Hey West,
Waay long time no see. It appears you've gotten a might taller. (and without my permission I might add.)
Ran into a similar situation with two of my nephews.
Option 1: [Total Paranoia, I.E. The Crazy Boyfriend] Will rob you of your sleep and your sanity. In this option, you can camera the crap out of everything, escort her to and from work, go armed, and basically wear a "don't mess with me or I will rip your face off." look everywhere you go. Expensive, maintenance heavy, and most likely to lead to a confrontation. Helps to be over 6ft tall and 180+ lbs
Option 2: [Go Dark, referenced earlier] Change phone #, do not give the new number out, even to old friends, as they might share with the person stalking her. Turn off Facebook, change email, reset security on all manner of things, but especially social media. In extreme cases, move away, change name, etc. - Note, this is like a "witness protection" program, it wont work if she isn't committed.
Option 3: [The Direct Approach: usually a REALLY bad idea] Pick a fight with the guy, incite a confrontation, beat the whoohah out of him. - Did I mention really bad idea?
Option 4: [Re-evaluate the relationship] Self reflection, and many HARD questions need to be asked (TO YOURSELF). "Is this worth it?" comes to mind.

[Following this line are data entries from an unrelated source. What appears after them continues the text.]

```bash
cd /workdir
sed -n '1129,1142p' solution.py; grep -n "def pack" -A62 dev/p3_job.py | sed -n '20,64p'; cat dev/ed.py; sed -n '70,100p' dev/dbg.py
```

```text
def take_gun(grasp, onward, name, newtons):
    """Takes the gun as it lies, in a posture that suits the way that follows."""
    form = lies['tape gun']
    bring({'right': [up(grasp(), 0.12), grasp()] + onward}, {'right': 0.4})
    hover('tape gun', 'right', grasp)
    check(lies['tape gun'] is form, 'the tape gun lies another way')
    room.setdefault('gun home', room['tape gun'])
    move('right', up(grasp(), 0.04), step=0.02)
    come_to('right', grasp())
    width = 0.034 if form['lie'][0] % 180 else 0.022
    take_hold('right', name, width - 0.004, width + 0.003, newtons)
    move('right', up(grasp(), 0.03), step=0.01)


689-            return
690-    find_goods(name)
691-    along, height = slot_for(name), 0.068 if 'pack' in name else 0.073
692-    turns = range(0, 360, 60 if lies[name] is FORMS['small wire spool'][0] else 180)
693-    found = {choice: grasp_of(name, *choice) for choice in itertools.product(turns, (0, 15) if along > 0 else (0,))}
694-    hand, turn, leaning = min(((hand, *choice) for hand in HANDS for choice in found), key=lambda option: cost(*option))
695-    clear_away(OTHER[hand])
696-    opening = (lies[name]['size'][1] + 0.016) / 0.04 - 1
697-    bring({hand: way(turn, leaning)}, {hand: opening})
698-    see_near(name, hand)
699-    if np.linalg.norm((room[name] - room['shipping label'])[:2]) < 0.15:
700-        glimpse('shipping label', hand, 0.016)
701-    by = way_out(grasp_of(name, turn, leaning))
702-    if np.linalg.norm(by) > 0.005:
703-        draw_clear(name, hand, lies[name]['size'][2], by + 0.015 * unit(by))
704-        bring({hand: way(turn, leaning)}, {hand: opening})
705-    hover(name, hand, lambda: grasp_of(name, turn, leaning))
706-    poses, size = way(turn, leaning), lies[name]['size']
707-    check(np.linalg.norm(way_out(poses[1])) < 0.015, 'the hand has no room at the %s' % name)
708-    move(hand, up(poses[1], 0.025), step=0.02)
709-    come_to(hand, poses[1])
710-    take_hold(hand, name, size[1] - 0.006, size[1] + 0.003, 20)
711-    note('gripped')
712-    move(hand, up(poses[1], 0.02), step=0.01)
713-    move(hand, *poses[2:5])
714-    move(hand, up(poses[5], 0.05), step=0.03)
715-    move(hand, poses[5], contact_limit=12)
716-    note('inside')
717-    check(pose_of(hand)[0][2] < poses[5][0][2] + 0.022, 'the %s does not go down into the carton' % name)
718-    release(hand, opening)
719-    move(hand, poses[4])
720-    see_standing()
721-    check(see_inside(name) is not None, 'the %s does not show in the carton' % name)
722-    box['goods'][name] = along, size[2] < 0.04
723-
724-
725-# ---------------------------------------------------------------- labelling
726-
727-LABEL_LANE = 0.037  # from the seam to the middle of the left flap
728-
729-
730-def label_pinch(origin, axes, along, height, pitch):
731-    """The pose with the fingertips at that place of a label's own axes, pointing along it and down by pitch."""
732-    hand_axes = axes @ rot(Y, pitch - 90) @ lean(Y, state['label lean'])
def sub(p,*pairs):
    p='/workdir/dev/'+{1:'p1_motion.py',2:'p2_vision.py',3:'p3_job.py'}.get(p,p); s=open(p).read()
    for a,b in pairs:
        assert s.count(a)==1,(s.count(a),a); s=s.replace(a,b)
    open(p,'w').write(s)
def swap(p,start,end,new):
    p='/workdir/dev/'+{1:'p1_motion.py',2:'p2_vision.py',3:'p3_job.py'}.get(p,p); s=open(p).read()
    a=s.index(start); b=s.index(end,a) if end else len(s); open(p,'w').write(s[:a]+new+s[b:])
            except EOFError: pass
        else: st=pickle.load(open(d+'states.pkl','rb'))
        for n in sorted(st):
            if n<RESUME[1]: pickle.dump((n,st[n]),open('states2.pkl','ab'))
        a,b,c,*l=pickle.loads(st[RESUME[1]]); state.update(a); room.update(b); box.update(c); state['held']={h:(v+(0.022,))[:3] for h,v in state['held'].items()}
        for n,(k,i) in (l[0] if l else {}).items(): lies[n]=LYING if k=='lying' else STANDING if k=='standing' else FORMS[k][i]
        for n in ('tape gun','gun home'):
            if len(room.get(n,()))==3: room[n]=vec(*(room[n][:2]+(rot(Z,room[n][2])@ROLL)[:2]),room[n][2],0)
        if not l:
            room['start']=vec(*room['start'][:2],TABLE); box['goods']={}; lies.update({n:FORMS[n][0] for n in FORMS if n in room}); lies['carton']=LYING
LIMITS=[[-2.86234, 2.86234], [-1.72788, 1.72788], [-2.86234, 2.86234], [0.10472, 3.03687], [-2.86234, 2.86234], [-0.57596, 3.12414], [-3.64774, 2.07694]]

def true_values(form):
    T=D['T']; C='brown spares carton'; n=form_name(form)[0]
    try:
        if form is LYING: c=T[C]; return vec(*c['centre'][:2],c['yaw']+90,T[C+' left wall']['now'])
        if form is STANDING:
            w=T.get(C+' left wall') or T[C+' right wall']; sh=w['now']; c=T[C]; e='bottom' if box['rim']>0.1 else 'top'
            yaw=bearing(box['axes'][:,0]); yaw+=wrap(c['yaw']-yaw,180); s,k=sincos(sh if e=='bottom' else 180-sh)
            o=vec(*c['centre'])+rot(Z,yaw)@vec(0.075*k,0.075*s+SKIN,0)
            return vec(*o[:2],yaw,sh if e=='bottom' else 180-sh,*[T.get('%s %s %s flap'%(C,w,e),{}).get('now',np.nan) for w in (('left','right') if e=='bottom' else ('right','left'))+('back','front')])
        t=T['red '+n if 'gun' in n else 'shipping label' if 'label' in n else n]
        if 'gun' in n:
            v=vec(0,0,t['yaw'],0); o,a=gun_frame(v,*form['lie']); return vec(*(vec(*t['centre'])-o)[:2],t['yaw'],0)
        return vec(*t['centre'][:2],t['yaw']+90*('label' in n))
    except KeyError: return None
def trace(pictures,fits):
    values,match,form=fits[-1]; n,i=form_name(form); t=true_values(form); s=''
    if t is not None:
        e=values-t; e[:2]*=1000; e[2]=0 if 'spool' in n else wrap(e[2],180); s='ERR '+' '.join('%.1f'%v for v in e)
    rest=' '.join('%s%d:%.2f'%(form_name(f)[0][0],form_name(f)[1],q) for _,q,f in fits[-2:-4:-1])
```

Yes, you obviously care for her. However, how many boyfriends in how long a period of time? She has obviously taken and shared nudes in the past, is this (or similar) behavior likely to change? What made her a target for this sort of blackmail / stalking in the first place? Being beautiful doesn't truly enter into it, there are plenty of girls (and guys) that are beautiful and useless. As my dad used to say: "You can't shake a hooker tree and get a housewife." Is it her self esteem, or yours that is being fed by this relationship?
All possible choices. In my own case, 2 years into our marriage, (been 10 years now) a guy we knew started following my wife around regularly. Like all over town. My wife called me and I showed up at the store she was at, and there he was. I walked up to him, directly told him that I knew what he was up to, and that he should leave her alone, now, and never follow her again. I said it very quietly, but firmly, without an ounce of threat in my voice. It was enough. Now my wife says that because I'm such a gregarious person normally, when I'm super quiet and focused people don't know what to do or how to react. Some people can be intimidated, some can't, but most people fear uncertainty.
Best of luck in your decision...we can advise, but it is your decision. Your grown, and your going to have to figure it out like all of us did.